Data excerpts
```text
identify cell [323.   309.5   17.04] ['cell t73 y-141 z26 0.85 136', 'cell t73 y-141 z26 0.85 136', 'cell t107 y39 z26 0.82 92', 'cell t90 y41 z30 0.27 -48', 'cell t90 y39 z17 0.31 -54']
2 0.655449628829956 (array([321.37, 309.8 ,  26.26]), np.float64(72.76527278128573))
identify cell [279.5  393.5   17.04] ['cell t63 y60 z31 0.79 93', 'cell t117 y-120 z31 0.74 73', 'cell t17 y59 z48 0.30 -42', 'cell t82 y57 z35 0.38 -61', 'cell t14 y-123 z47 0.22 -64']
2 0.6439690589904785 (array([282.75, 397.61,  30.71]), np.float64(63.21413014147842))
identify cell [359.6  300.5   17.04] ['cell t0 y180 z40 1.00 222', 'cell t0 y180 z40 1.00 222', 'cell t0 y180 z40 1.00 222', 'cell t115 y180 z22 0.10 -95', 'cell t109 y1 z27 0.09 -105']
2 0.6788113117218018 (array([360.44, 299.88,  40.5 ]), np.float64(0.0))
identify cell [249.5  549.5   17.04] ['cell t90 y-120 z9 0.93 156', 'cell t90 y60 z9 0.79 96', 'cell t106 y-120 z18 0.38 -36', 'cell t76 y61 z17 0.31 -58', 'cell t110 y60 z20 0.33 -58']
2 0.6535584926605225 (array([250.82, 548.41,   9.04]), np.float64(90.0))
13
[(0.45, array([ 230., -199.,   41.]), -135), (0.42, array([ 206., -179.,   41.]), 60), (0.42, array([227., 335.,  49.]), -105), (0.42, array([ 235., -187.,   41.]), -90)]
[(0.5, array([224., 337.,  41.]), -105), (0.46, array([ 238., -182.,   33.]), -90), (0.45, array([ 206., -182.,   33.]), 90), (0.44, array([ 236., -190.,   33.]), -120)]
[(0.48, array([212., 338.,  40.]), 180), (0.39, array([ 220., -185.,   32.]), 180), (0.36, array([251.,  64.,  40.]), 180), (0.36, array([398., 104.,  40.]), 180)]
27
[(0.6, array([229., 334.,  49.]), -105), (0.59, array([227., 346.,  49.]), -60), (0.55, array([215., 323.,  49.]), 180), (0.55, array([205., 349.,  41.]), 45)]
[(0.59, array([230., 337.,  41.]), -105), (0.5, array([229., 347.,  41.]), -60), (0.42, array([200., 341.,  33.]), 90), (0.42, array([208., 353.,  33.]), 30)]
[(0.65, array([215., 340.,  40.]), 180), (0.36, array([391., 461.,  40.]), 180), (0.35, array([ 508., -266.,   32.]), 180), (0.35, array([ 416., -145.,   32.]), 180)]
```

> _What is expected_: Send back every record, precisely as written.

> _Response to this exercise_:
```text
identify cell [323.   309.5   17.04] ['cell t73 y-141 z26 0.85 136', 'cell t73 y-141 z26 0.85 136', 'cell t107 y39 z26 0.82 92', 'cell t90 y41 z30 0.27 -48', 'cell t90 y39 z17 0.31 -54']
2 0.655449628829956 (array([321.37, 309.8 ,  26.26]), np.float64(72.76527278128573))
identify cell [279.5  393.5   17.04] ['cell t63 y60 z31 0.79 93', 'cell t117 y-120 z31 0.74 73', 'cell t17 y59 z48 0.30 -42', 'cell t82 y57 z35 0.38 -61', 'cell t14 y-123 z47 0.22 -64']
2 0.6439690589904785 (array([282.75, 397.61,  30.71]), np.float64(63.21413014147842))
identify cell [359.6  300.5   17.04] ['cell t0 y180 z40 1.00 222', 'cell t0 y180 z40 1.00 222', 'cell t0 y180 z40 1.00 222', 'cell t115 y180 z22 0.10 -95', 'cell t109 y1 z27 0.09 -105']
2 0.6788113117218018 (array([360.44, 299.88,  40.5 ]), np.float64(0.0))
identify cell [249.5  549.5   17.04] ['cell t90 y-120 z9 0.93 156', 'cell t90 y60 z9 0.79 96', 'cell t106 y-120 z18 0.38 -36', 'cell t76 y61 z17 0.31 -58', 'cell t110 y60 z20 0.33 -58']
2 0.6535584926605225 (array([250.82, 548.41,   9.04]), np.float64(90.0))
13
[(0.45, array([ 230., -199.,   41.]), -135), (0.42, array([ 206., -179.,   41.]), 60), (0.42, array([227., 335.,  49.]), -105), (0.42, array([ 235., -187.,   41.]), -90)]
[(0.5, array([224., 337.,  41.]), -105), (0.46, array([ 238., -182.,   33.]), -90), (0.45, array([ 206., -182.,   33.]), 90), (0.44, array([ 236., -190.,   33.]), -120)]
[(0.48, array([212., 338.,  40.]), 180), (0.39, array([ 220., -185.,   32.]), 180), (0.36, array([251.,  64.,  40.]), 180), (0.36, array([398., 104.,  40.]), 180)]
27
[(0.6, array([229., 334.,  49.]), -105), (0.59, array([227., 346.,  49.]), -60), (0.55, array([215., 323.,  49.]), 180), (0.55, array([205., 349.,  41.]), 45)]
[(0.59, array([230., 337.,  41.]), -105), (0.5, array([229., 347.,  41.]), -60), (0.42, array([200., 341.,  33.]), 90), (0.42, array([208., 353.,  33.]), 30)]
[(0.65, array([215., 340.,  40.]), 180), (0.36, array([391., 461.,  40.]), 180), (0.35, array([ 508., -266.,   32.]), 180), (0.35, array([ 416., -145.,   32.]), 180)]
```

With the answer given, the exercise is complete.